Precious is not inspiring. It's grotesquely condescending.

Socially conscious films are supposed to be thought-provoking, otherwise it's mute. That means presenting matters in a way that engages the curiosity to research or just consider the issues it touches upon. Precious is not such a film. Daniels prefers to shock you into submission rather than incite interesting questions.

Strangely, it wants to be shocking while at the same time watered down. The writer, Geoffrey Fletcher, is a Harvard-educated man from a wealthy family; a background that disconnects with the material enough to keep his adaptation floating slightly above the characters—looking down with morbid curiosity. This perhaps explains why the more provocative parts of the novel are missing: Precious' hatred towards white people (protagonist no-no!), her urinating in class (ooh gross!), and her uncontrollable sexual enjoyment of her rape (women say what?).

It wants to be edgy, but not so edgy that it would turn off Oprah viewers, which is the worthless kind of edgy. I'm not a fan of Spike Lee, but I'd be far more interested in how he would've handled these characters.

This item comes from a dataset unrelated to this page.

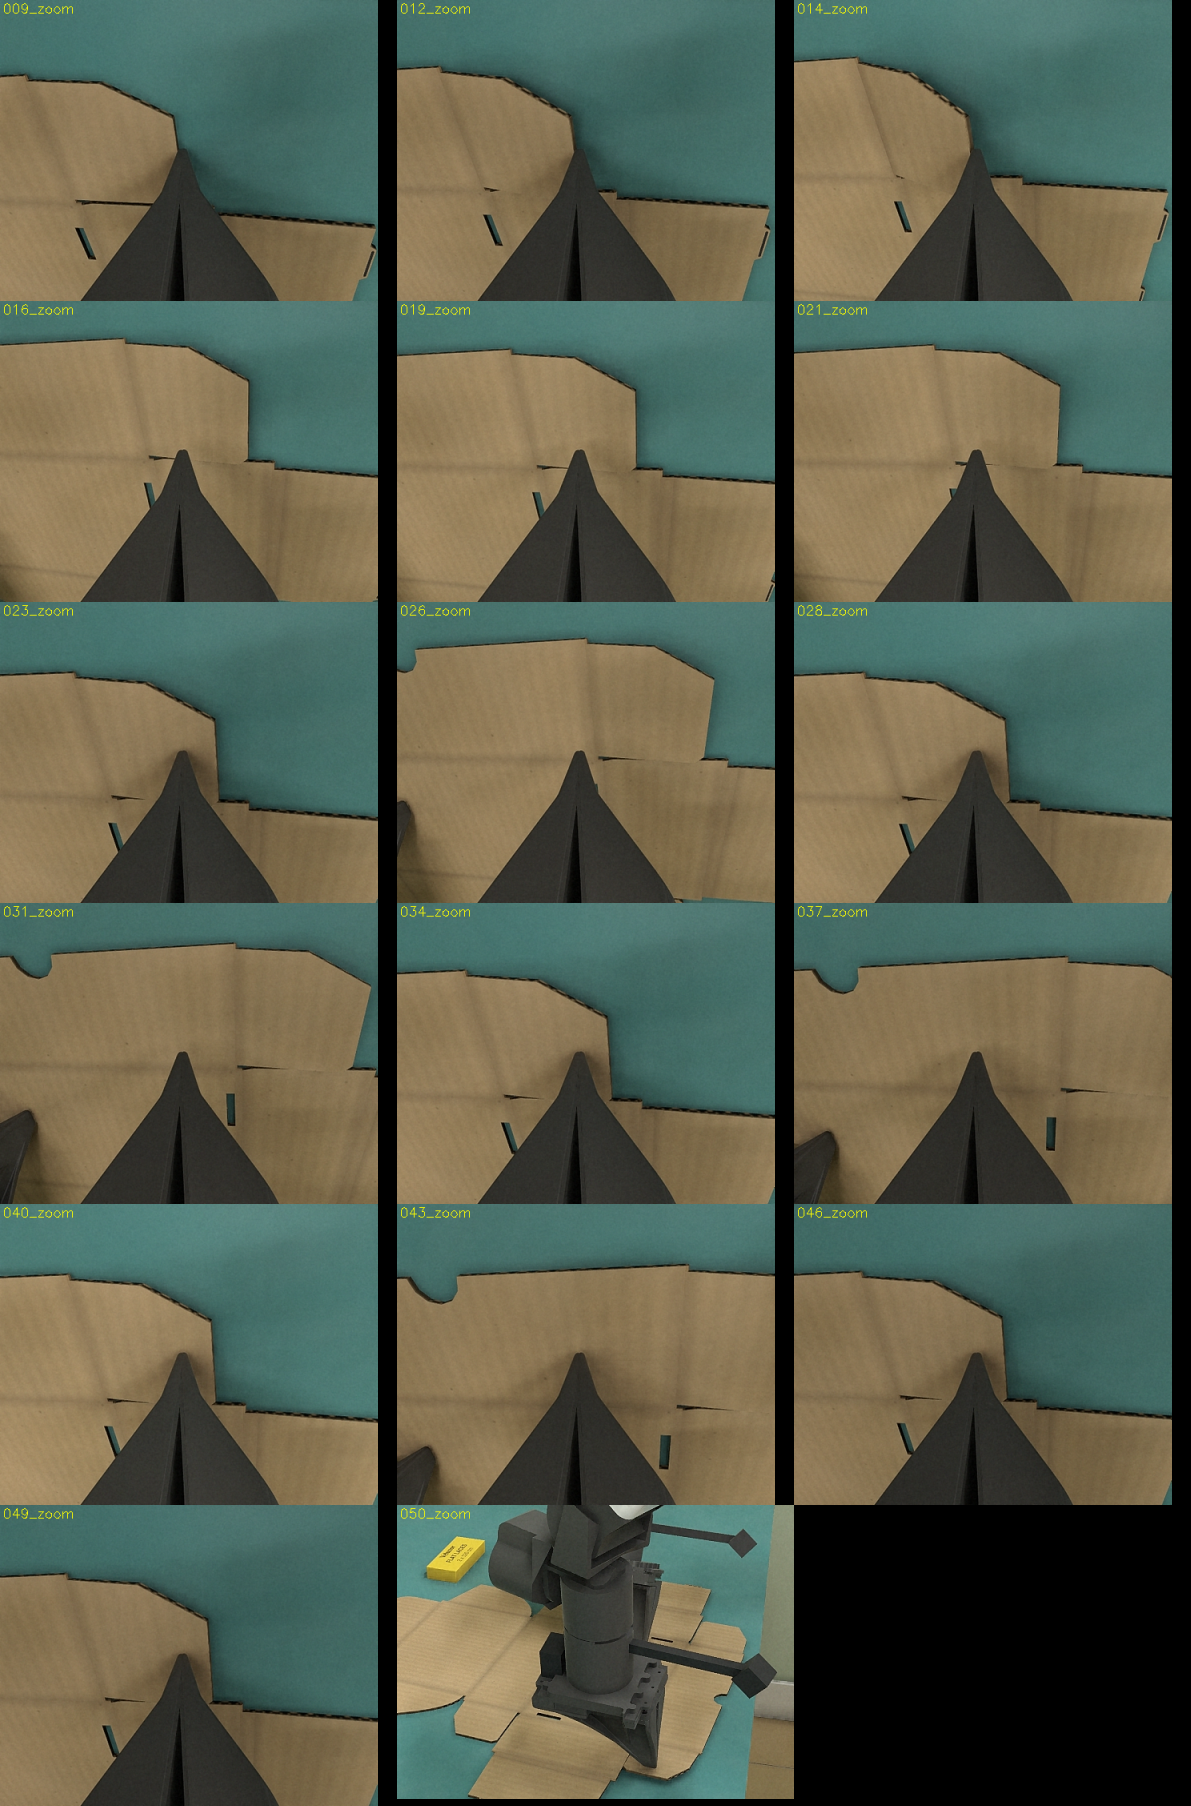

The best thing I can say about Precious is that it manages to stop short of being unintentionally funny, which it had full potential to be. Fortunately, it's just unpleasant enough to stifle its own ridiculousness. I wish the film is a little more like Precious; uncertain and sparse in action, yet unexpectedly thoughtful and observant. More like Precious' mother, the film is prone to emotional outbursts without ever stopping to think about where they come from or what the consequences are.